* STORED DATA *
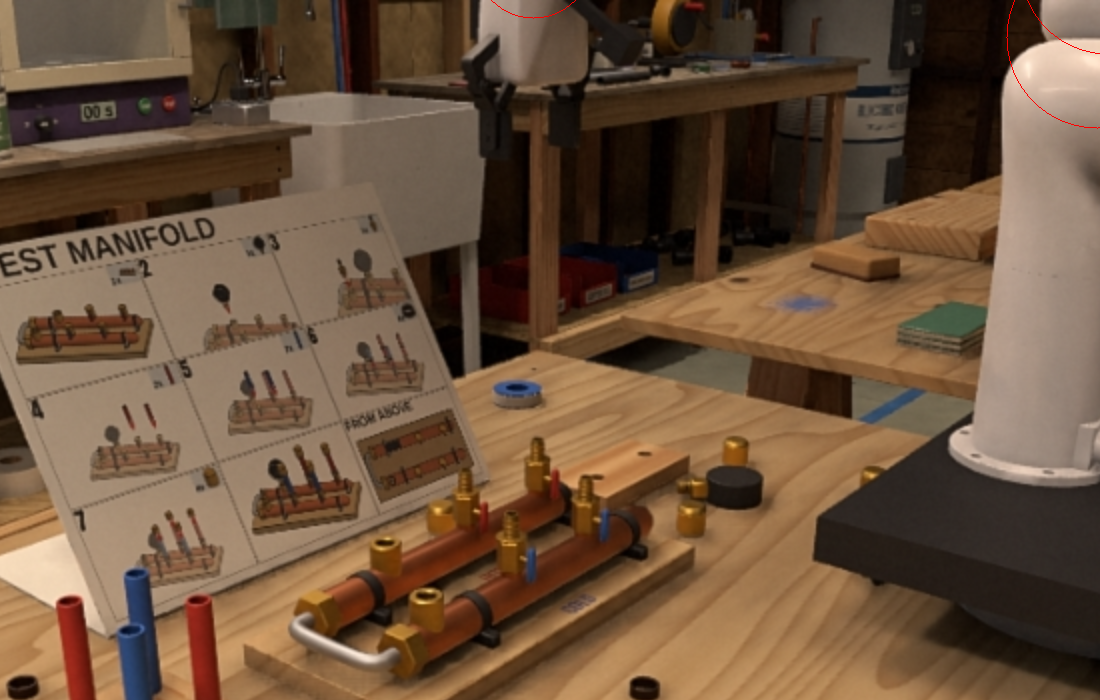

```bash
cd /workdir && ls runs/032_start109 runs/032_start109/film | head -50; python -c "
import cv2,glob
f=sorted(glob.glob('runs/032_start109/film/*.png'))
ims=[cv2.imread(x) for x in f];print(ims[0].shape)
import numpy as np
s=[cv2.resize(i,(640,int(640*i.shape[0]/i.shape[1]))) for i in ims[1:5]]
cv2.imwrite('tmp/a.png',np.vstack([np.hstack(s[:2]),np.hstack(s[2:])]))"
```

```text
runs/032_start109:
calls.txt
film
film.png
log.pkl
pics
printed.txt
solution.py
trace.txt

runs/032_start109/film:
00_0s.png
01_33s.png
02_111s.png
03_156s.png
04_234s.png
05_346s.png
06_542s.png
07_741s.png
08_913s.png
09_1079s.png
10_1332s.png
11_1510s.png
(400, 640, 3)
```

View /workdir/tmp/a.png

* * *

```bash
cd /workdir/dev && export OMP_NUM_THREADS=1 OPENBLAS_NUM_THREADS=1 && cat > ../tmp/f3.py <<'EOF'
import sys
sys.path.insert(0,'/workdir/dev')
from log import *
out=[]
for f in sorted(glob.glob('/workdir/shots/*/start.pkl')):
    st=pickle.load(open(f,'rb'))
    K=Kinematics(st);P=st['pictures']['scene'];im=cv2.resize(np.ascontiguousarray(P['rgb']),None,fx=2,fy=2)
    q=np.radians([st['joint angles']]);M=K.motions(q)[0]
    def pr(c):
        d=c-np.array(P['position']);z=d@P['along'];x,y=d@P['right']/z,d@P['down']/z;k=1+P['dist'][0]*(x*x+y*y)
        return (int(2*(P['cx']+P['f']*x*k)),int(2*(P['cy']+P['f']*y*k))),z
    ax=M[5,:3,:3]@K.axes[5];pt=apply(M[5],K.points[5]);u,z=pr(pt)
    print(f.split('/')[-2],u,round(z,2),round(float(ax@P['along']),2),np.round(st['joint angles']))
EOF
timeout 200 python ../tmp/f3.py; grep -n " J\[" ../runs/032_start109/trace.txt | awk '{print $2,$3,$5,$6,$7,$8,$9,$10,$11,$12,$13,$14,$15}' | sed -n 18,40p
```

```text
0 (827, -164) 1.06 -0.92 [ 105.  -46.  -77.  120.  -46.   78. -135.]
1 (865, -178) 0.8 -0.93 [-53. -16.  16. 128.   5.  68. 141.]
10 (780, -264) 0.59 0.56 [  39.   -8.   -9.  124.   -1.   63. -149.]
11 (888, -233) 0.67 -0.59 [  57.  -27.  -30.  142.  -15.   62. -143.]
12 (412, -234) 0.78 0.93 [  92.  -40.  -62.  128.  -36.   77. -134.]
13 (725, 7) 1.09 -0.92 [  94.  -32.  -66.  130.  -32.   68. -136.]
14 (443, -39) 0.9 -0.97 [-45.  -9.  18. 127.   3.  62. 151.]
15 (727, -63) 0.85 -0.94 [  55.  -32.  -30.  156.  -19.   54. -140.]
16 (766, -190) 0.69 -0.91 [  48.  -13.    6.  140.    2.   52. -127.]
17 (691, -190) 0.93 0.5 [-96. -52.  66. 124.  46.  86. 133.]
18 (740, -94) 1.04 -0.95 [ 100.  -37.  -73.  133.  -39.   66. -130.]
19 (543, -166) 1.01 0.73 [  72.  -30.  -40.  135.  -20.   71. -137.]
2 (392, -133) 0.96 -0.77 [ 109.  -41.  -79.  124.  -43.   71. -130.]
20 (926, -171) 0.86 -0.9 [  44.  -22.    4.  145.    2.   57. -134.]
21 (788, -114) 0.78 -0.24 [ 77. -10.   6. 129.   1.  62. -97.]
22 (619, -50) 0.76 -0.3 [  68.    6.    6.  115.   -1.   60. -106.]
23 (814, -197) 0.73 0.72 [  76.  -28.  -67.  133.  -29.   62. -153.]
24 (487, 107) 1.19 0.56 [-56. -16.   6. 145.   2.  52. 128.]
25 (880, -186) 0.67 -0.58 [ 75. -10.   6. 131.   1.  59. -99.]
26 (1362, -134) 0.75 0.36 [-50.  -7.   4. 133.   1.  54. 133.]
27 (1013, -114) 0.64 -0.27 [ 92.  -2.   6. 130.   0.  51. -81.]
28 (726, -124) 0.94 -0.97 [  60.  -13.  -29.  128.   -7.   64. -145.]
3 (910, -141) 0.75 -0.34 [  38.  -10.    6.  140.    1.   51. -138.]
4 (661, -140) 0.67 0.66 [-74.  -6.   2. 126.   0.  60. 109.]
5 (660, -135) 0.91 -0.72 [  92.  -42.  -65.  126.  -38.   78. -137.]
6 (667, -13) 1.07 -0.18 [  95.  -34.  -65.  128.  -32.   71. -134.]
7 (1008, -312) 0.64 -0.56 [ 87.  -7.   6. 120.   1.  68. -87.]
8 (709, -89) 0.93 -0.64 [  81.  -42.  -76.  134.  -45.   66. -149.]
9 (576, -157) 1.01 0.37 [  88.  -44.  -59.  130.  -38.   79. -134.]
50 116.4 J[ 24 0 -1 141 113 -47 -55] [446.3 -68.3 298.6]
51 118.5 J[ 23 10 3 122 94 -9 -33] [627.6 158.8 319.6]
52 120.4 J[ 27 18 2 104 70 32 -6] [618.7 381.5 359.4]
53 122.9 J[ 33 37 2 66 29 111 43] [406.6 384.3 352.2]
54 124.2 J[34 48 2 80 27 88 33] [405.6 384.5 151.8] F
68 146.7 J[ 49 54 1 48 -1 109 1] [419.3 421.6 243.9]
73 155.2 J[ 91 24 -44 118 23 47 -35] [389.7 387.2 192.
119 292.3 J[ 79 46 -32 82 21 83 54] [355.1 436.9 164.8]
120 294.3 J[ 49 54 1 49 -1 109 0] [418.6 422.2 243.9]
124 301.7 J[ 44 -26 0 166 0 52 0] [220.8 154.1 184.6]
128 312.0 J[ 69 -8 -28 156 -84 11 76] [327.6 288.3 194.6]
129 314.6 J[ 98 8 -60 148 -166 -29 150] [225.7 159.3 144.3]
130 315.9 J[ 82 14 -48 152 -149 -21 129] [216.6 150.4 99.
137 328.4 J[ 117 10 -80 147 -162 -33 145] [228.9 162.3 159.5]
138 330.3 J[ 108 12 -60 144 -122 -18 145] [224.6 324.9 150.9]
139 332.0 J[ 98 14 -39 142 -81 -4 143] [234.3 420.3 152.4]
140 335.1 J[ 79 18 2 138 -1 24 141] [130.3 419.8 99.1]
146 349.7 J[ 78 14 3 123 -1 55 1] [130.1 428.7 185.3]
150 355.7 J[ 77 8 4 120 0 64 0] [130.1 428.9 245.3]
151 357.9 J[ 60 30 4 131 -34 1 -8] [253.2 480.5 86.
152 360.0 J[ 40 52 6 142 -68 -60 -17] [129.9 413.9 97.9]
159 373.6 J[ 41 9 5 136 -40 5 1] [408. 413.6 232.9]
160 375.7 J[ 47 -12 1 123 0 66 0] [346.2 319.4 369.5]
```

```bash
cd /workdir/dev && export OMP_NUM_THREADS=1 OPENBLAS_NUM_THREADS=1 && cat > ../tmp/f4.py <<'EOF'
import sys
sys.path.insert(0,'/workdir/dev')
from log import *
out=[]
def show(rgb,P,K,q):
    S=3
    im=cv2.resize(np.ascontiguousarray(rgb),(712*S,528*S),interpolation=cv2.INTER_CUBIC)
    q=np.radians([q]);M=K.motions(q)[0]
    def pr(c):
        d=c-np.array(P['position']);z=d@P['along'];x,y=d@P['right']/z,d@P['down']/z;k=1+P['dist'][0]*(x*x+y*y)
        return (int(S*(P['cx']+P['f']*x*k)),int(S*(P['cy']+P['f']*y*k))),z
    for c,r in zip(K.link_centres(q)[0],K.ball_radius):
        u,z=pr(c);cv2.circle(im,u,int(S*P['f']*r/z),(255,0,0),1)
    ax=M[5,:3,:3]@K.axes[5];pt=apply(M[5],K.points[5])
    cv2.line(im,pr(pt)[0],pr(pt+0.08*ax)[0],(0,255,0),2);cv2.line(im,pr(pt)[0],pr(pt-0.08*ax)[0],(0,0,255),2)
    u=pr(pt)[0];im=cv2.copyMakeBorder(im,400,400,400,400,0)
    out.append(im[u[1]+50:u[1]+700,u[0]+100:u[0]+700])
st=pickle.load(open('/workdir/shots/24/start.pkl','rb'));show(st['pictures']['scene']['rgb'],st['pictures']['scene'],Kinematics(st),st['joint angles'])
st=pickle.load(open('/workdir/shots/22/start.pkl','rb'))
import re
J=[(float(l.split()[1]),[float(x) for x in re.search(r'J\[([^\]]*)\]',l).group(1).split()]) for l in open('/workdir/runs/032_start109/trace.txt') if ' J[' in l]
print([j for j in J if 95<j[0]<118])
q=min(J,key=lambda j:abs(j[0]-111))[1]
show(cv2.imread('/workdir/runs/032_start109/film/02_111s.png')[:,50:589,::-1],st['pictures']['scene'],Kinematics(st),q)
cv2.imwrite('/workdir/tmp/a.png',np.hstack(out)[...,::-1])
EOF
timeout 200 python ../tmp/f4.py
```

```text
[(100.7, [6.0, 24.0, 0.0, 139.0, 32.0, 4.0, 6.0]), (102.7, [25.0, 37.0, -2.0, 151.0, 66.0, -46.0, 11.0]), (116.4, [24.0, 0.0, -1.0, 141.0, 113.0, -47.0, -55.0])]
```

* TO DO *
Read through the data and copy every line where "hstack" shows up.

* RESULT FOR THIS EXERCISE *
cv2.imwrite('tmp/a.png',np.vstack([np.hstack(s[:2]),np.hstack(s[2:])]))"
cv2.imwrite('/workdir/tmp/a.png',np.hstack(out)[...,::-1])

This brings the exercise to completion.